NEJM: Timing of renal replacement therapy in acute kidney injury


This multinational multicentre RCT assessed 2900 patients. In the accelerated strategy group, RRT began within 12 hours, versus the standard group strategy that used existing protocols and parameters to determine when to begin RRT. There was no difference in mortality between the groups, but at 90 days 10% of patients in the accelerated group remained dependent on dialysis compared to 6% in the standard therapy group. Thus, early RRT appears to increase the risk of long-term dependence on dialysis.
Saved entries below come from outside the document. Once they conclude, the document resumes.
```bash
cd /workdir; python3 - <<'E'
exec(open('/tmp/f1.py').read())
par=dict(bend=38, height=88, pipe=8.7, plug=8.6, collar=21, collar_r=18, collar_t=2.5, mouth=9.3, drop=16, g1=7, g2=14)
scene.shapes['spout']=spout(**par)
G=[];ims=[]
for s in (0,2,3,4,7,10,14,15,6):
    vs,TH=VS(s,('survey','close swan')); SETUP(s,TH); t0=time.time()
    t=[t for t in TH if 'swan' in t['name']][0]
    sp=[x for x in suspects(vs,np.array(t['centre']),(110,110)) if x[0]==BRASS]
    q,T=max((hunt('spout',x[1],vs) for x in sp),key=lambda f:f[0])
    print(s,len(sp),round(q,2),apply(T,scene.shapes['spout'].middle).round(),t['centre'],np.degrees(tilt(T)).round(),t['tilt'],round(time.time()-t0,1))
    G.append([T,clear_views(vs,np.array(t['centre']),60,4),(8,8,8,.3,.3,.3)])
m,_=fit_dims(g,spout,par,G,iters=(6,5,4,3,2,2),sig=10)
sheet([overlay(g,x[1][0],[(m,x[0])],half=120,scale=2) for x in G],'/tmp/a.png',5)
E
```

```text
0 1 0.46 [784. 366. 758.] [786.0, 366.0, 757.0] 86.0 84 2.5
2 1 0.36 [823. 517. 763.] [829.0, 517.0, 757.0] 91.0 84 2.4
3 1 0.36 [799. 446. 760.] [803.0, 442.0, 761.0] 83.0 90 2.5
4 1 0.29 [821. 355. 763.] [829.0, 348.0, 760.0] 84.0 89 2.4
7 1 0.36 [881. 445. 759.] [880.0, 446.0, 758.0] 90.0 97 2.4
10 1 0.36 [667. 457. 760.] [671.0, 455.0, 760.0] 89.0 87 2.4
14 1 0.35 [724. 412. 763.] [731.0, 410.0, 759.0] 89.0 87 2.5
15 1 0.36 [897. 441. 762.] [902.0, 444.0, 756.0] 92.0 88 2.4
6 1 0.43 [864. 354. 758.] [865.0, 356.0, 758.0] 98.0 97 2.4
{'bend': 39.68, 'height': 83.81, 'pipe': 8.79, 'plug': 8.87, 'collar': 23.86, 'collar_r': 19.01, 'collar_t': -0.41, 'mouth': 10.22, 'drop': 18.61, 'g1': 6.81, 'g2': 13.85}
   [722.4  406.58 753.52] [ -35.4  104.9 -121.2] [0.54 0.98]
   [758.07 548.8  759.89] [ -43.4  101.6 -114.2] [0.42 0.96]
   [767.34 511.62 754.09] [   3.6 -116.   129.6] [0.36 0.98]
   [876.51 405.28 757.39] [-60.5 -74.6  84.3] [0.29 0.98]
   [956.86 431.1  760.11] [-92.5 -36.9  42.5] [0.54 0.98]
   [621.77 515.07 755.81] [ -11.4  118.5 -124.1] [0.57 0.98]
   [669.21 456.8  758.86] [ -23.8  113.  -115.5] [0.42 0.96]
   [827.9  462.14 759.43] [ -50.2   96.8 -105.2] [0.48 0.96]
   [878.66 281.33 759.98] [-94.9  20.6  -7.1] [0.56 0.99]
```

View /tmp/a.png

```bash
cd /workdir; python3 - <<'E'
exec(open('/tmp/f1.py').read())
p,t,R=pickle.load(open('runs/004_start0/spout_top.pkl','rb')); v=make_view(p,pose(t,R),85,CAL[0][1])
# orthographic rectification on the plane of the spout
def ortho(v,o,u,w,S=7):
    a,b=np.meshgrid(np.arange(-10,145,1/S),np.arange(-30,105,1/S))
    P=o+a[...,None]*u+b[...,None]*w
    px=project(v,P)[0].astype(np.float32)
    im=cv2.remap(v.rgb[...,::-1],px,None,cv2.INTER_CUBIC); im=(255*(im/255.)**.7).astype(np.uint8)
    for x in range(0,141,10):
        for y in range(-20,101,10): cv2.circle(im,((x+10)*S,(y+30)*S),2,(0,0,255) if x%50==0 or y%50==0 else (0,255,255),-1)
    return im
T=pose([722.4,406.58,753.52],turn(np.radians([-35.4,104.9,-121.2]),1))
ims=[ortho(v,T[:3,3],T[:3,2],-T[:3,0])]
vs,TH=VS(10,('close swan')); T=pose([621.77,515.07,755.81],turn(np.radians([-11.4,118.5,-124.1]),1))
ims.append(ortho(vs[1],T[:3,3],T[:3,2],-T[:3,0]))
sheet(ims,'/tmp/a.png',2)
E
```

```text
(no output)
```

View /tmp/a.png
NEJM: Early high-dose vitamin D3 for critically ill, vitamin D-deficient patients


This double blinded multicentre RCT studied 1078 critically ill patients with vitamin D levels at a critically low level, less than 20ng/mL.  Patients were randomised 12 hours after admission to a single enteral dose of 540,000 IU Vitamin D or placebo, with the primary endpoint 90-day all-cause mortality. The results showed no effect of vitamin D supplementation on mortality or other non-fatal outcomes, in contrast to a study some years ago in JAMA showing patients with a vitamin D deficiency had higher rates of ICU-mortality.

Please join Prof Putensen’s session to hear more about these and the other studies he has selected as the highlights for intensive care medicine in 2020.